Onion Foccacia Problems
I've been experimenting with foccacia recipes using my bread making machine to process the dough. Tried one yesterday that had caramelized onions as a topping. It turned out good, but the onions did not adhere to the dough as well as I would have liked when cutting into the bread. The recipe called for baking the dough 7-10 minutes and then putting on the onions and baking an additional ten minutes.
Any suggestions? My husband suggested stirring the onions into the dough, but I don't think they would maintain any crispness. I was thinking of mashing them into the dough a little more vigorously, but fear this might flatten the dough.
I'm open to suggestions.
Sadly, your recipe didn't call for any gooey cheese.
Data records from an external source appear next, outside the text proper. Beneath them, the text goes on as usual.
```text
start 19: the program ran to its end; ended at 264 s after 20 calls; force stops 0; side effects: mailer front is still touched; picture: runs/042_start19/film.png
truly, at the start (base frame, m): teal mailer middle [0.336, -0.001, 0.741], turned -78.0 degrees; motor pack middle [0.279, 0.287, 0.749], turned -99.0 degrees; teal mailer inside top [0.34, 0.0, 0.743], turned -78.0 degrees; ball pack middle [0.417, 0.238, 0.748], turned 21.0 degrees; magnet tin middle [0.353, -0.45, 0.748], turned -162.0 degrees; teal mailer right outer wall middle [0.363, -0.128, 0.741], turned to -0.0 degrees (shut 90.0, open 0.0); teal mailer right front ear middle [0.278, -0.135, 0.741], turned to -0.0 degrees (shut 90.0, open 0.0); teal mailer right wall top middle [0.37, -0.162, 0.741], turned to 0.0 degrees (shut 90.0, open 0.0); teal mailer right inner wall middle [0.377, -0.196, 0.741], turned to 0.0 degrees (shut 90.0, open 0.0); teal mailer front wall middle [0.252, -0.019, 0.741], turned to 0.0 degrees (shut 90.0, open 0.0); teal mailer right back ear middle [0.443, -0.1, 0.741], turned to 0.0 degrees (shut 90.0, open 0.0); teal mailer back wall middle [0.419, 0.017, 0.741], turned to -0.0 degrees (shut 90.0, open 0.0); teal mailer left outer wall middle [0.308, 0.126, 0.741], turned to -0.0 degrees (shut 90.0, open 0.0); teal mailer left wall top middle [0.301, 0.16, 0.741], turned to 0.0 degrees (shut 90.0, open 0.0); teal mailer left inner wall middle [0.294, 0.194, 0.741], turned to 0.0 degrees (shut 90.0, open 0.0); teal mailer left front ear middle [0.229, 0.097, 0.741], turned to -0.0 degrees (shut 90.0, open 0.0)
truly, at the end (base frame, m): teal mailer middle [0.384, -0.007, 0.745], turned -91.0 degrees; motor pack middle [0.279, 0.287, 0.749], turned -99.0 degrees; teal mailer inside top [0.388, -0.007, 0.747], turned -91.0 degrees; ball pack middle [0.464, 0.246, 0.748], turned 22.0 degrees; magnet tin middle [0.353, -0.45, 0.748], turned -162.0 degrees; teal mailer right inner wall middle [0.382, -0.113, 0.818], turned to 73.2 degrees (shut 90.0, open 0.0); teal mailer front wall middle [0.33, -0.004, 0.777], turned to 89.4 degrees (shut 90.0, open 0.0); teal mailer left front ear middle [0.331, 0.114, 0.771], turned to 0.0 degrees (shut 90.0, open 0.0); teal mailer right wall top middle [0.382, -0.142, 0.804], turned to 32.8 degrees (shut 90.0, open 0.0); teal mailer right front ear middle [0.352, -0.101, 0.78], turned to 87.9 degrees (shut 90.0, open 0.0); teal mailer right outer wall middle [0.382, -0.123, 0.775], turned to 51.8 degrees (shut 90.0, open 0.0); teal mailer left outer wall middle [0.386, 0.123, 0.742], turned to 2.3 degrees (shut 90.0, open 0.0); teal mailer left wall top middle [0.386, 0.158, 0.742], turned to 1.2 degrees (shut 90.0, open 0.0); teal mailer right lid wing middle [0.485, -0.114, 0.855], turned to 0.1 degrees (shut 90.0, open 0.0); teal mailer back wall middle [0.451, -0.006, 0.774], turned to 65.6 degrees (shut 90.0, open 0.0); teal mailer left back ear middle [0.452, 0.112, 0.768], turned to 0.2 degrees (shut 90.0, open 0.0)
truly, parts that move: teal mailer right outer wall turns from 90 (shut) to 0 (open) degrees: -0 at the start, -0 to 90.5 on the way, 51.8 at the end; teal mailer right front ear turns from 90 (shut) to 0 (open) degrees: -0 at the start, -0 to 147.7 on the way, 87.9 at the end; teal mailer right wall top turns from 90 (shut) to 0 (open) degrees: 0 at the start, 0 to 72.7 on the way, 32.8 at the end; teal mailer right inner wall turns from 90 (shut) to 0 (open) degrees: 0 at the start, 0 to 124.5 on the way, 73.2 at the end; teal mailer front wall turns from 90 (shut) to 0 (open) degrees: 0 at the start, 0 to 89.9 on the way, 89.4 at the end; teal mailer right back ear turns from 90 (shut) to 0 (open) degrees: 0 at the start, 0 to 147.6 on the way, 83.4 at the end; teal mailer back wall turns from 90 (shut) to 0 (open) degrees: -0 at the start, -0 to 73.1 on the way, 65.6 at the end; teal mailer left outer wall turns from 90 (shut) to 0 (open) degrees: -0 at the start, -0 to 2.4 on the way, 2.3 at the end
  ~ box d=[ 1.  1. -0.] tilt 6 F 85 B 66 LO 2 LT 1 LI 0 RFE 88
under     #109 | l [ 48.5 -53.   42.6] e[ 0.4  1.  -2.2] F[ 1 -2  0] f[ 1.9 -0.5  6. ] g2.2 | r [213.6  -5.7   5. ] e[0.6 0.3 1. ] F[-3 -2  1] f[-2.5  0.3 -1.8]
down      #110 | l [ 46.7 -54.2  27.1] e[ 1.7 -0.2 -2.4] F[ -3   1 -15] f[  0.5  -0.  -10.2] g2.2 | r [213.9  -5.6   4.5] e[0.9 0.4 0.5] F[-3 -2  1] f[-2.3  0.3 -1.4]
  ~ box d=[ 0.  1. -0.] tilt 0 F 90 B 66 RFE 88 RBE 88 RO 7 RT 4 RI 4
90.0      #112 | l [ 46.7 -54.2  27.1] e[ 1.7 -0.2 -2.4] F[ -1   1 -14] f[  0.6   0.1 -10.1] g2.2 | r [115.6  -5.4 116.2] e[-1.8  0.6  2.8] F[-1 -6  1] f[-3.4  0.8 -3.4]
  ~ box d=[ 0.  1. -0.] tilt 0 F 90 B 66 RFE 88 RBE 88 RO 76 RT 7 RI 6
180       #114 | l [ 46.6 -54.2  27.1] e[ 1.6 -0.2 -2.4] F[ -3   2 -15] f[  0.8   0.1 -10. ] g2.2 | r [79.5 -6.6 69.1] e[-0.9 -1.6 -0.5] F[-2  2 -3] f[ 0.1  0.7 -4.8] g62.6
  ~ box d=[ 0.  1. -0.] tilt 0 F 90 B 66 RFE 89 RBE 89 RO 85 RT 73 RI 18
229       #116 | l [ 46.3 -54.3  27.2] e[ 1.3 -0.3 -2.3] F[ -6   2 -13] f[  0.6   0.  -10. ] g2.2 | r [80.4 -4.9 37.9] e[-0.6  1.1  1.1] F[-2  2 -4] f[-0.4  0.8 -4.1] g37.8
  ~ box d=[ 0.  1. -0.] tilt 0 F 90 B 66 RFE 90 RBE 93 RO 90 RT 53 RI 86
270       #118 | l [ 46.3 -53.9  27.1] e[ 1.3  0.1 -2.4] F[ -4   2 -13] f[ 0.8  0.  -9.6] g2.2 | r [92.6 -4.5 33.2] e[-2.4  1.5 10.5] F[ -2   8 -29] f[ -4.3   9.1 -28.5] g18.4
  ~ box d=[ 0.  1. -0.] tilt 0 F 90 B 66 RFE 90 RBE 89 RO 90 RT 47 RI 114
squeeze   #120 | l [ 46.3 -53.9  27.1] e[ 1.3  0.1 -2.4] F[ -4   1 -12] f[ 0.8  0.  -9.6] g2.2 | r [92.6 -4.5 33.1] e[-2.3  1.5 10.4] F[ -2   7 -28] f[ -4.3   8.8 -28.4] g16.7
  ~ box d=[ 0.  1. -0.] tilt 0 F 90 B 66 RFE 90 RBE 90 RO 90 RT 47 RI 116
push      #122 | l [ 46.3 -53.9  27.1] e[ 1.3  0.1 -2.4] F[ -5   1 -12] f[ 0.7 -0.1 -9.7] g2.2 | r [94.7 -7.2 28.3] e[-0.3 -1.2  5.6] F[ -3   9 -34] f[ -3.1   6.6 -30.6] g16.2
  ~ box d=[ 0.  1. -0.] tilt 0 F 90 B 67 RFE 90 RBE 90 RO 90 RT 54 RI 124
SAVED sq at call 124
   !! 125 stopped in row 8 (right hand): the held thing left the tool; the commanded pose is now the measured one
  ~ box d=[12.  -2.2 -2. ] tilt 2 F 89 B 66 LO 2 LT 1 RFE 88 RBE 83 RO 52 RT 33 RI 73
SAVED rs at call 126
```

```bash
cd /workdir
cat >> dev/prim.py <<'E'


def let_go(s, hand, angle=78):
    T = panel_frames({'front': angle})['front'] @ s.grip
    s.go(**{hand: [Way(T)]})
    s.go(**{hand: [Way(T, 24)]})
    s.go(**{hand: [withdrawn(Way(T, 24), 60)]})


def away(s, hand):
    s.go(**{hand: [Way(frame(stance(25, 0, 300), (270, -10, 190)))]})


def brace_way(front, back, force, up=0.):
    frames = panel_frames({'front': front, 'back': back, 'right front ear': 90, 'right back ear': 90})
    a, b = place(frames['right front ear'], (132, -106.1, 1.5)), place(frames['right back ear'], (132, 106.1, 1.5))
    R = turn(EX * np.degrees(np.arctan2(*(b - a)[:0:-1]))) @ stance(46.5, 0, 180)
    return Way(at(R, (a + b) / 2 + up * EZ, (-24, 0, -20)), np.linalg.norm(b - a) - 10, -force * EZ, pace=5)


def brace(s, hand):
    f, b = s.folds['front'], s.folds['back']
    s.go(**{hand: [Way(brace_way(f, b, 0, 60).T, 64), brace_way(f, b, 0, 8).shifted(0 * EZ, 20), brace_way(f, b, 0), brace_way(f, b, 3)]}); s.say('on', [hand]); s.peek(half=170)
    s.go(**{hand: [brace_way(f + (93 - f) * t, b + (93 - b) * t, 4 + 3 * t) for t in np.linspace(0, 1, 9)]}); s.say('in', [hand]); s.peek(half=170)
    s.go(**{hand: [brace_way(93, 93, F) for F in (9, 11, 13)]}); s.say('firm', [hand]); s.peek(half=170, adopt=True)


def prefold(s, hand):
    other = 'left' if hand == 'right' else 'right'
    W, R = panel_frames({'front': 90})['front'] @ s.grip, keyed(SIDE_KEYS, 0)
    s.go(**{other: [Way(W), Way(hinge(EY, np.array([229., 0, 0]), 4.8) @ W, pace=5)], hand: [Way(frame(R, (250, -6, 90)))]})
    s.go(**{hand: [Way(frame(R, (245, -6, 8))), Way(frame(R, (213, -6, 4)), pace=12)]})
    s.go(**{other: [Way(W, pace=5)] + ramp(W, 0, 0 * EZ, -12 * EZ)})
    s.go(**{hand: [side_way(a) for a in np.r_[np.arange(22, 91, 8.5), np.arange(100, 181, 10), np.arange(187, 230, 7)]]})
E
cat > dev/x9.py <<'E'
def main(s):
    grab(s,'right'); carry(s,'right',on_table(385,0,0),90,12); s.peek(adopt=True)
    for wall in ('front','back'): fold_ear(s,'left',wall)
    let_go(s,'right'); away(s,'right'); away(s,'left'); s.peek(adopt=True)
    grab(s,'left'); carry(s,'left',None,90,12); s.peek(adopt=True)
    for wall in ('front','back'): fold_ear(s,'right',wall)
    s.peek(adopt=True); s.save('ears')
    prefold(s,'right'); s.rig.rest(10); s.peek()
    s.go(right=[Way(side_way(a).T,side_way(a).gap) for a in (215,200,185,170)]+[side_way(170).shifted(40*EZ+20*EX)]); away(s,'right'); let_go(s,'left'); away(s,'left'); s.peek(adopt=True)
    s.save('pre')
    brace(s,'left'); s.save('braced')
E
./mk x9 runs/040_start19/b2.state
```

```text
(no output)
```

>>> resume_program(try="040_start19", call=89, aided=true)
Cheese is a pizza-makers best friend because often times it acts just like glue for many of the toppings. I was going to suggest to google "Fugazza", the Argentine variety of onion pizza, but I then realized you were using *caramelized* onions.
What I would do -- is exactly what I do when I make tomato focaccia. I press the tomato gently into the dough, careful not to pierce the bottom. Take your caramelized onions with thumb and forefinger and dot the entire top of your focaccia in this exact fashion [pressing ever so slighty into the dough]. Someone I know makes a sfincione and uses this exact method but uses anchovies. Great results!